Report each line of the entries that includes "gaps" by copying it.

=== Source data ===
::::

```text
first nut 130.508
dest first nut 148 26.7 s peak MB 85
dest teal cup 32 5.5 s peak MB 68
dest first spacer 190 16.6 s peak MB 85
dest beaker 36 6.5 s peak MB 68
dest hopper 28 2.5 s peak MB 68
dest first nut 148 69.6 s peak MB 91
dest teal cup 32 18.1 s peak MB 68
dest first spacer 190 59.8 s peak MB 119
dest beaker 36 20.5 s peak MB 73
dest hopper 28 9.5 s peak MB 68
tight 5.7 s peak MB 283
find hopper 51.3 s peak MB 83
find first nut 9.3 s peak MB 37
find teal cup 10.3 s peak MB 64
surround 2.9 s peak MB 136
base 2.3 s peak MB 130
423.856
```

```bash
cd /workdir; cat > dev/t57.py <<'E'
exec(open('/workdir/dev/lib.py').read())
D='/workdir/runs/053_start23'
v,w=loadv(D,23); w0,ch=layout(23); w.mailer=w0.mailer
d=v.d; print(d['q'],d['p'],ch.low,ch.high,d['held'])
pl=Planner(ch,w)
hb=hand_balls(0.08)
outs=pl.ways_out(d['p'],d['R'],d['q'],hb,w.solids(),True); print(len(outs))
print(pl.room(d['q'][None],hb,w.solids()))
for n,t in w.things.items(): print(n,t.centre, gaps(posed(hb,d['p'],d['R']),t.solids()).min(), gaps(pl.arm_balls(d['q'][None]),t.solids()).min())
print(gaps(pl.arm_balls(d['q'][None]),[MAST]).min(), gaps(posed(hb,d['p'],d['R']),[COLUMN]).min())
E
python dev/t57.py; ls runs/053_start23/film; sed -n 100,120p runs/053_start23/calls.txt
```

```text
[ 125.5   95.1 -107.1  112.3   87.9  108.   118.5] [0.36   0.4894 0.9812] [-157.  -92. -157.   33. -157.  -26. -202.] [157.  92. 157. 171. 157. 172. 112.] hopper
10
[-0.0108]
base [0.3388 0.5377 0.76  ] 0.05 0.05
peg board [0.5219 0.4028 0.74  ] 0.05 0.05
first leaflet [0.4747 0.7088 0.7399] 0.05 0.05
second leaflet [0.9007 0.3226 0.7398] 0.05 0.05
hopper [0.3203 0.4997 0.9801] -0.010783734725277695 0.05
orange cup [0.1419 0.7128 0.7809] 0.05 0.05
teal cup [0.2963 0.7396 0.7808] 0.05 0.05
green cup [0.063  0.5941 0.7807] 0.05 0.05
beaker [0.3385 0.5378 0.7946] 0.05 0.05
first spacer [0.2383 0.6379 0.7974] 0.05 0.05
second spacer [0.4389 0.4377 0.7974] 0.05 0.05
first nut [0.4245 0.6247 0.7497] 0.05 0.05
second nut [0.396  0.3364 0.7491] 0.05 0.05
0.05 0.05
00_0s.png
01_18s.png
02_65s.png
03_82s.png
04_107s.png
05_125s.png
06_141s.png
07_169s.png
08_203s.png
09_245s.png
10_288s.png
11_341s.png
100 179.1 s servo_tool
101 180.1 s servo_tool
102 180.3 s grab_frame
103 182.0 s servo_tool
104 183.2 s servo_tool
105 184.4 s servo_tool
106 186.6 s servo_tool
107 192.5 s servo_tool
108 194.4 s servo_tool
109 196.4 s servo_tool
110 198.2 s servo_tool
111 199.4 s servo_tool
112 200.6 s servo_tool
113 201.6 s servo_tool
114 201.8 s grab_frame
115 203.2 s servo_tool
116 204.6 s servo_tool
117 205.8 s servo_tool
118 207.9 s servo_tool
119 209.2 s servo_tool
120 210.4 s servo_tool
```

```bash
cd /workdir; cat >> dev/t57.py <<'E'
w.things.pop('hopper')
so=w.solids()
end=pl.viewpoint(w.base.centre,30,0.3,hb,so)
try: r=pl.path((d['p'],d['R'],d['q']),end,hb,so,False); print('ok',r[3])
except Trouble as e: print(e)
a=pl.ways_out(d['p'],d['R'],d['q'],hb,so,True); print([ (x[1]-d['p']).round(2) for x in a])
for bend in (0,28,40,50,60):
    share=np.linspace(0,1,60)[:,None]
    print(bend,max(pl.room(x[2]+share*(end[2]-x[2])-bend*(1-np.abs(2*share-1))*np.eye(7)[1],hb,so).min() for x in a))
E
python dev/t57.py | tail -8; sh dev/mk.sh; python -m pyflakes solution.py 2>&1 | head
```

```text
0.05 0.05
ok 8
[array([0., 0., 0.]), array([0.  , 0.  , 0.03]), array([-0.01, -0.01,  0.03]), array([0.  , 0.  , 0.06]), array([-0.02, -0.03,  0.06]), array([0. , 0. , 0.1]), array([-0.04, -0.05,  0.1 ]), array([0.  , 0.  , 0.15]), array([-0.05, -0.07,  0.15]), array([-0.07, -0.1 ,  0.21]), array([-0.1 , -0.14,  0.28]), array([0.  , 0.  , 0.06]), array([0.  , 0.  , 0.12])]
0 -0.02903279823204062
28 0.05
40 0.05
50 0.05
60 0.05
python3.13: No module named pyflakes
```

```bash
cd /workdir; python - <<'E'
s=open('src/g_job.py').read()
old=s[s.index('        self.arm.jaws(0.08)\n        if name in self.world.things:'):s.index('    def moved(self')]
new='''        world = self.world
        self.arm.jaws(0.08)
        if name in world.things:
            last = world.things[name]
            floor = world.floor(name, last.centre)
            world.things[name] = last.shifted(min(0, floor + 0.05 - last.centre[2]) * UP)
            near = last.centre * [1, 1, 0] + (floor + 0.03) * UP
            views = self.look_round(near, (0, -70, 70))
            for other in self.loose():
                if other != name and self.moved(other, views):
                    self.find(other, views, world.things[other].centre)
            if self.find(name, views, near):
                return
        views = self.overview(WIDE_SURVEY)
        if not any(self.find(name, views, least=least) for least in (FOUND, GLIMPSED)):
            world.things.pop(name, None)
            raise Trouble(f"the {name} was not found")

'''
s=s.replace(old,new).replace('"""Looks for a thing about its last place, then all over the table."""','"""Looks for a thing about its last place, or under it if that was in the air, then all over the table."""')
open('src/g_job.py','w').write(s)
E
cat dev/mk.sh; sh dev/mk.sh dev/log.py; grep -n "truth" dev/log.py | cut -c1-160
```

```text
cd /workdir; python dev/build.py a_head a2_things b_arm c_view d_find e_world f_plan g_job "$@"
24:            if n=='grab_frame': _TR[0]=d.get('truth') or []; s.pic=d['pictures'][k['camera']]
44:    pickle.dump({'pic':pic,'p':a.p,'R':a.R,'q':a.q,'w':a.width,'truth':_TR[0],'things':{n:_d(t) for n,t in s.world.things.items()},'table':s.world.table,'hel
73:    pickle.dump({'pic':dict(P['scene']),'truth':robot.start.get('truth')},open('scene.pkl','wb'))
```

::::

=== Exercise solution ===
for n,t in w.things.items(): print(n,t.centre, gaps(posed(hb,d['p'],d['R']),t.solids()).min(), gaps(pl.arm_balls(d['q'][None]),t.solids()).min())
print(gaps(pl.arm_balls(d['q'][None]),[MAST]).min(), gaps(posed(hb,d['p'],d['R']),[COLUMN]).min())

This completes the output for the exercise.